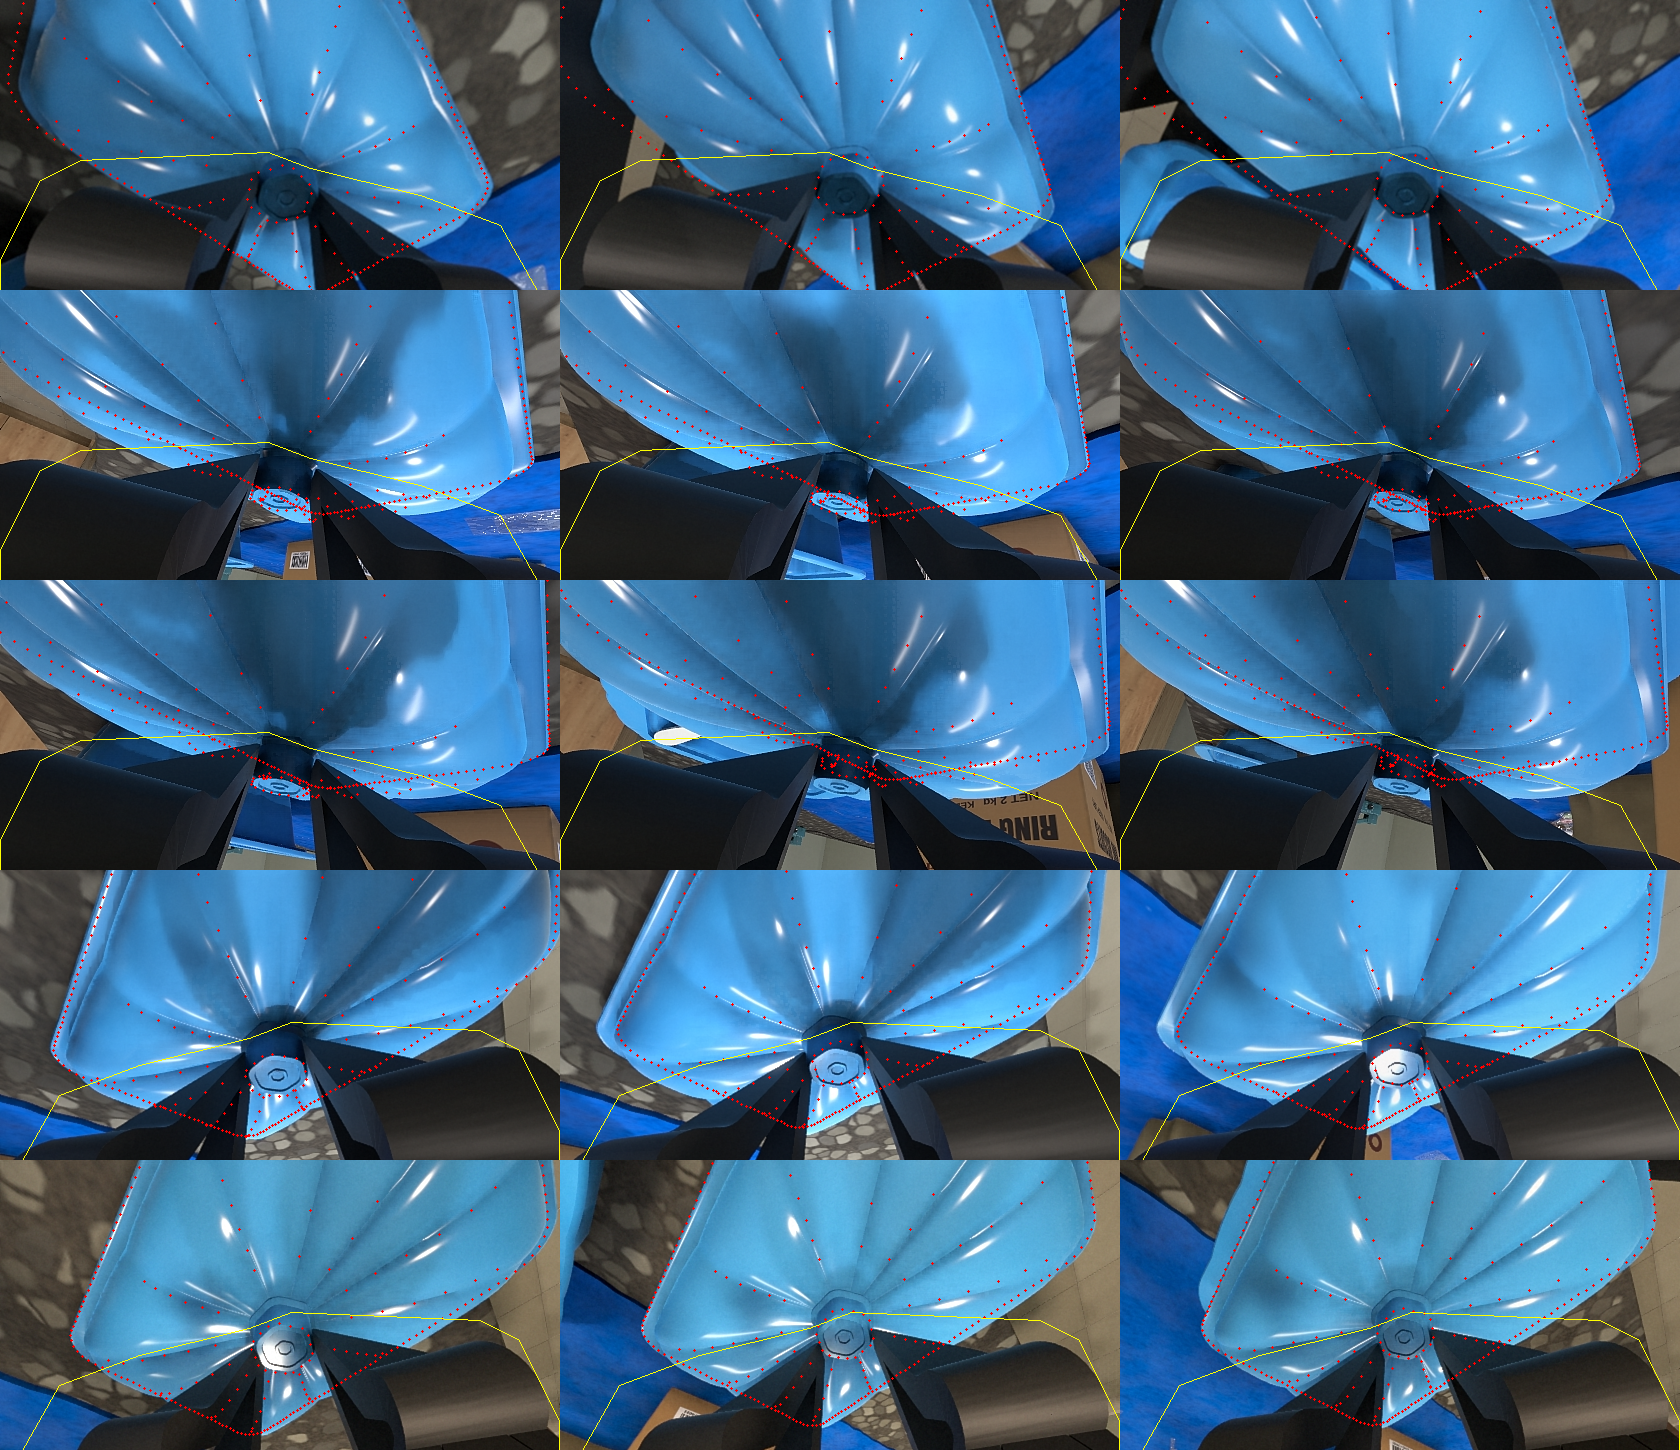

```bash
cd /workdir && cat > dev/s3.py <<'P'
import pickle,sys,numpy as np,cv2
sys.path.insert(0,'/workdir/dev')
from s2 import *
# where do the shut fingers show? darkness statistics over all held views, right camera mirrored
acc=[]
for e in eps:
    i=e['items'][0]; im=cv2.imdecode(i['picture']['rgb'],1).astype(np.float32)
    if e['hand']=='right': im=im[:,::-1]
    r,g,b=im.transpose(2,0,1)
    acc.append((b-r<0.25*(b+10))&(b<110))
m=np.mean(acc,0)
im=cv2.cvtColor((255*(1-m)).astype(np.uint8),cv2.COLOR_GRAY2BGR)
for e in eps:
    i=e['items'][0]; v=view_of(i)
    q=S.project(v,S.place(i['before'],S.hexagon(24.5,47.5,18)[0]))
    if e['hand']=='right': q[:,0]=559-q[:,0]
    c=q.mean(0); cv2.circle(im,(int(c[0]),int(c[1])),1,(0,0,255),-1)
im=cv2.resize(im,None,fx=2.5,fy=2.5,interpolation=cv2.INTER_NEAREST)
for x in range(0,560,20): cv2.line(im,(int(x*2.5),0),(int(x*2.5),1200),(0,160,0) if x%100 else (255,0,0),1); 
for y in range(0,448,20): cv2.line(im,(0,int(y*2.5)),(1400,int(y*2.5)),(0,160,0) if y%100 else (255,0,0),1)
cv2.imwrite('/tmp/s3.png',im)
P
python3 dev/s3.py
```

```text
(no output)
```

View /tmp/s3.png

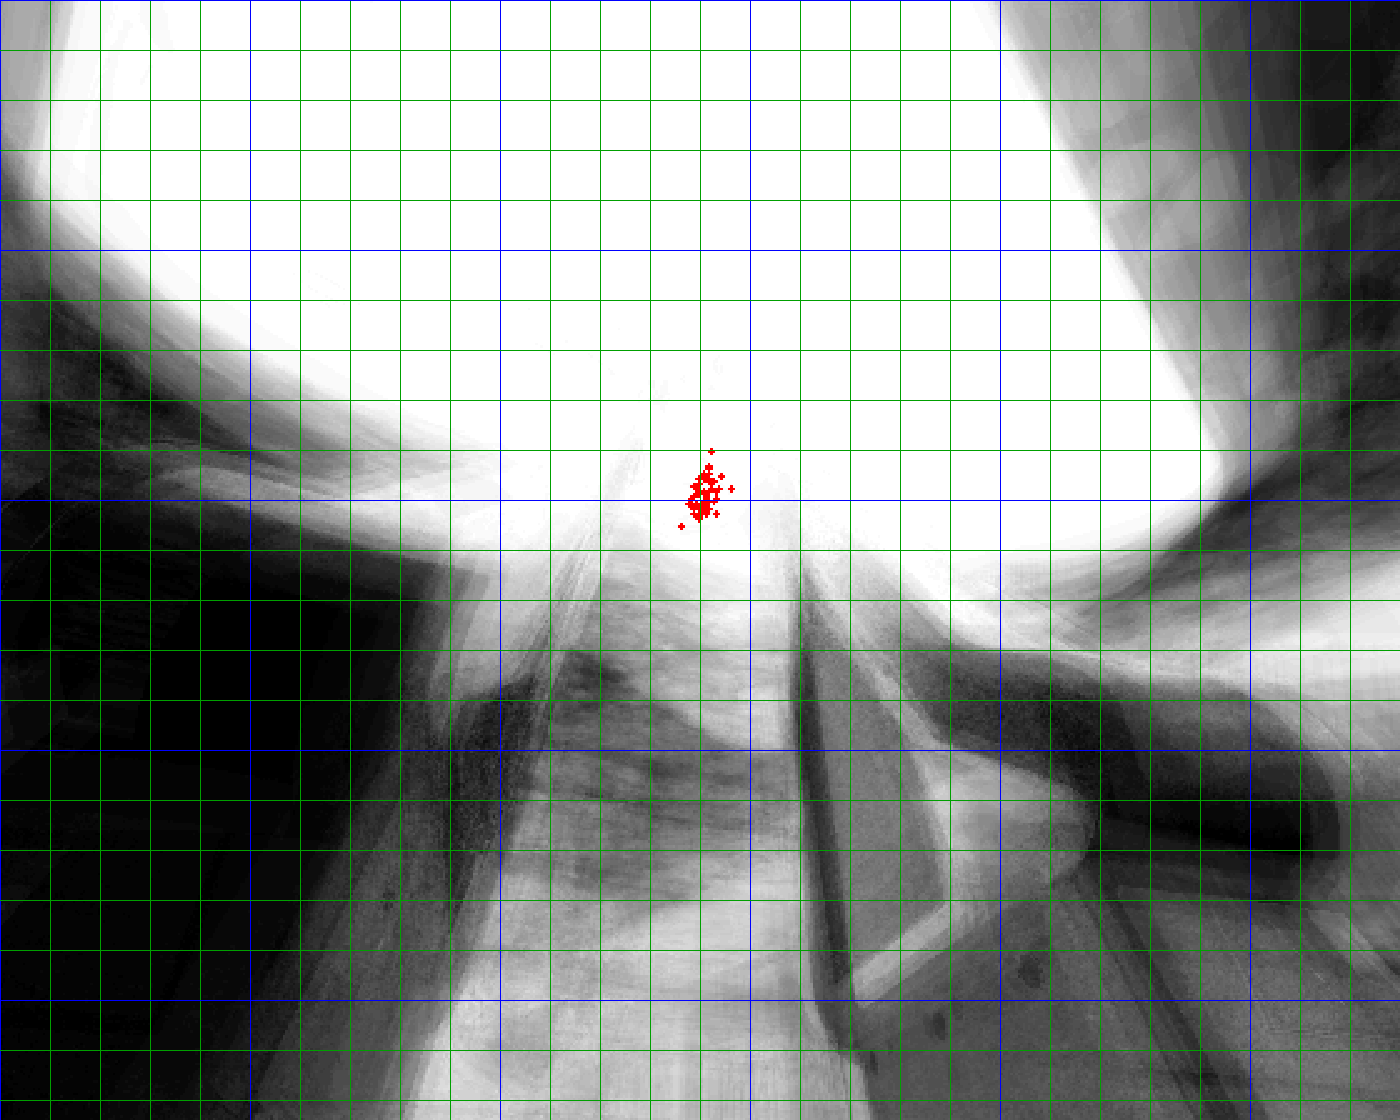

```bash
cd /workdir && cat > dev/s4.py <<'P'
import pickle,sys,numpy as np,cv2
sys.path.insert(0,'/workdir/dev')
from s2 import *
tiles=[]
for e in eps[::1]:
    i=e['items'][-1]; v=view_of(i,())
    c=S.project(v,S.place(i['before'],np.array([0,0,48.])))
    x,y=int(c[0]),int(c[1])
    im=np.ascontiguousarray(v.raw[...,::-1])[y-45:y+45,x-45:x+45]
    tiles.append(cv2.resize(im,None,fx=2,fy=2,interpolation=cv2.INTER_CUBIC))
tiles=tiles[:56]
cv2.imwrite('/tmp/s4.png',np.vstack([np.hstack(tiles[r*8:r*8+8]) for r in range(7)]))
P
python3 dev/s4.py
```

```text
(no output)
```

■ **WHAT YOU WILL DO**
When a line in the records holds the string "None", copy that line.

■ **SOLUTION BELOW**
im=cv2.resize(im,None,fx=2.5,fy=2.5,interpolation=cv2.INTER_NEAREST)
    tiles.append(cv2.resize(im,None,fx=2,fy=2,interpolation=cv2.INTER_CUBIC))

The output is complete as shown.